Toutefois, lord Beaconsfield sentit le besoin de chercher des diversions au dehors. Tout gouvernement conservateur qui a pour maxime : quieta non, movere, à. l’intérieur, est forcé par la loi des compensations à occuper l’esprit public par une politique étrangère à sensation, voire à surprises. Depuis le coup de théâtre de l’achat des actions du canal de Suez jusqu’à son retour triomphal du Congrès de Berlin avec la devise ronflante et vide : Peace with honour, le Sémite de génie qui s’était fait à la force du poignet le chef et le héros de l’aristocratie anglo-saxonne, sut distraire et enivrer les imaginations. Il trouva son meilleur auxiliaire, son élève et son héritier dans l’homme politique qui avait été longtemps son plus intime adversaire, qu’il avait criblé des traits de son ironie, et qui avait débuté par secouer la poussière de ses pieds contre le chef-d’œuvre de la politique du néo-torysme en donnant sa démission de ministre de l’Inde en 1867, plutôt que de s’associer au projet de réforme électorale.

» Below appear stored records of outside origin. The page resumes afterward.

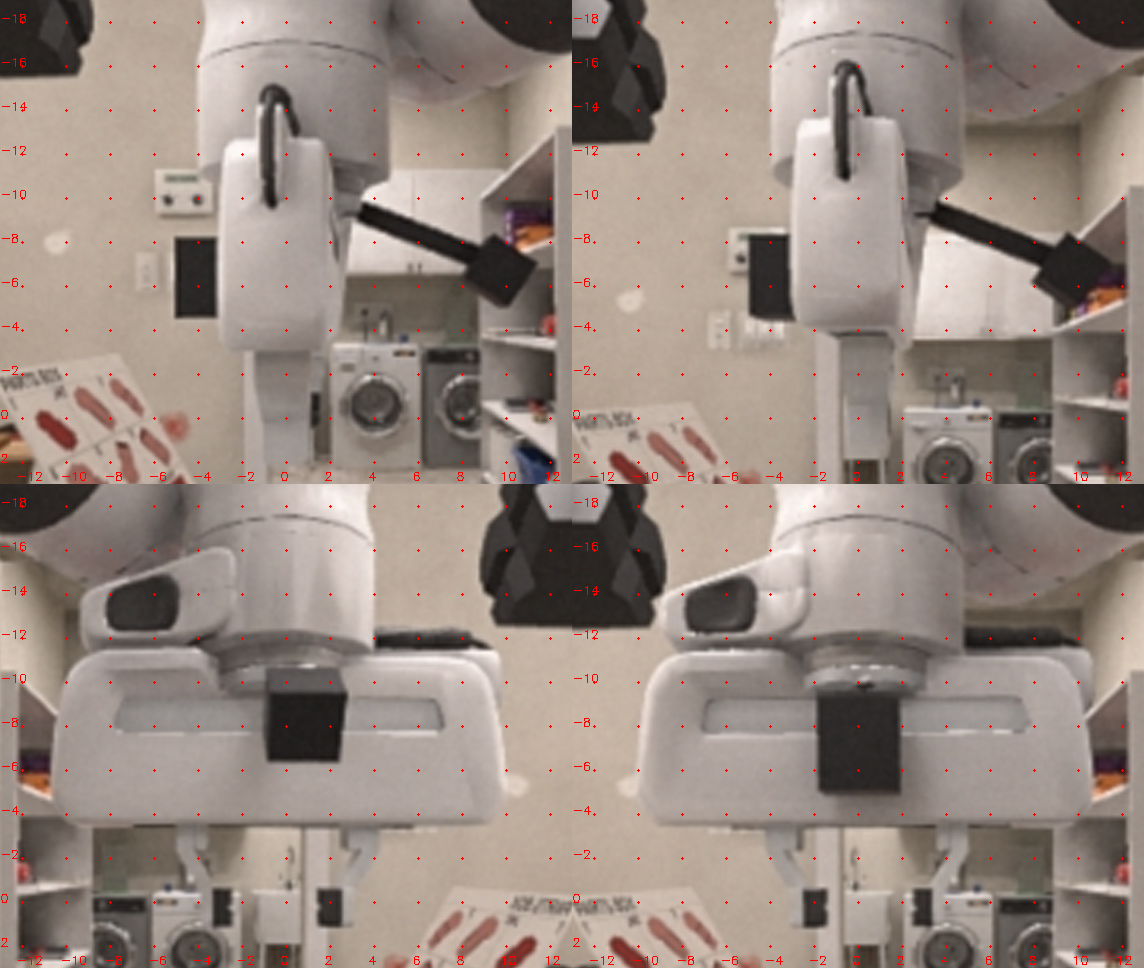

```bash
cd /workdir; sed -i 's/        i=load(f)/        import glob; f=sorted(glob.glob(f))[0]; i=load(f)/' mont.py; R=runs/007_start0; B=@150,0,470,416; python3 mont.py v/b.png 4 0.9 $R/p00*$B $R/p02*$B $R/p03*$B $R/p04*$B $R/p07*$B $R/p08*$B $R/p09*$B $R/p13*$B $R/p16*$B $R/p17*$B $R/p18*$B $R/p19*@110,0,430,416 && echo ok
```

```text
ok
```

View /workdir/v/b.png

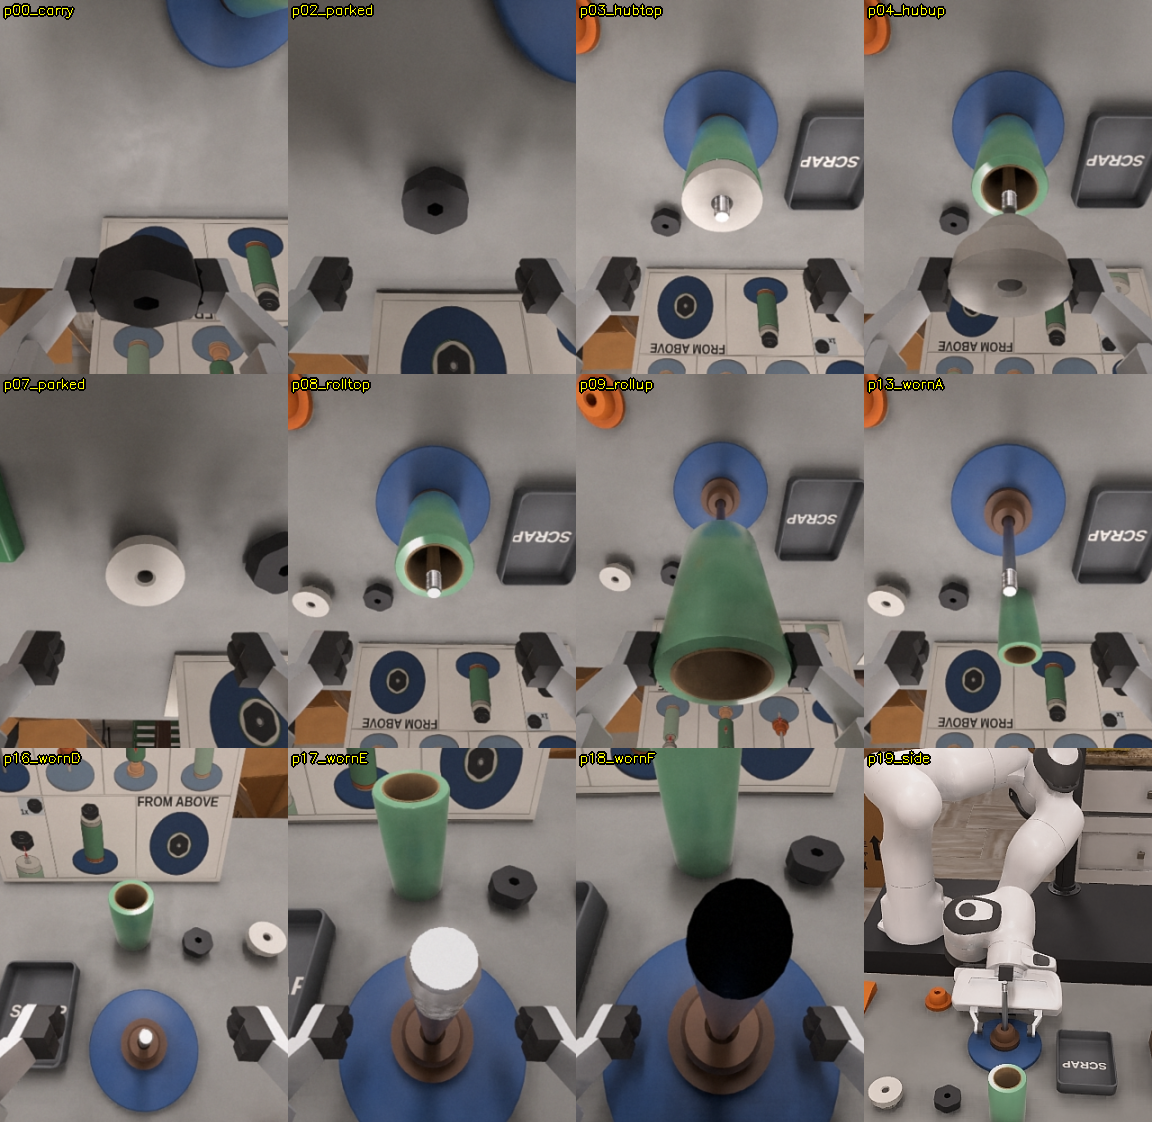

Lord Salisbury, — c’était lui, — a eu sa crise. Il s’est converti à lord Beaconsfield, à ses procédés et à sa méthode. Sa carrière y a fort gagné. On n’oserait dire que son pays et l’Europe en aient autant profité. Le prince de Bismarck, après le Congrès de Berlin, disait que lord Salisbury était un roseau peint en barre de fer. Le mot était sévère jusqu’à l’injustice. Est-il tout à fait faux ? La situation politique en Angleterre se prête mieux encore qu’en 1878 à la recherche des aventures. Les élections ont donné au gouvernement unioniste carte blanche. Le gouvernement pour les affaires étrangères, c’est lord Salisbury, dictateur de la Chambre des lords et du Foreign Office.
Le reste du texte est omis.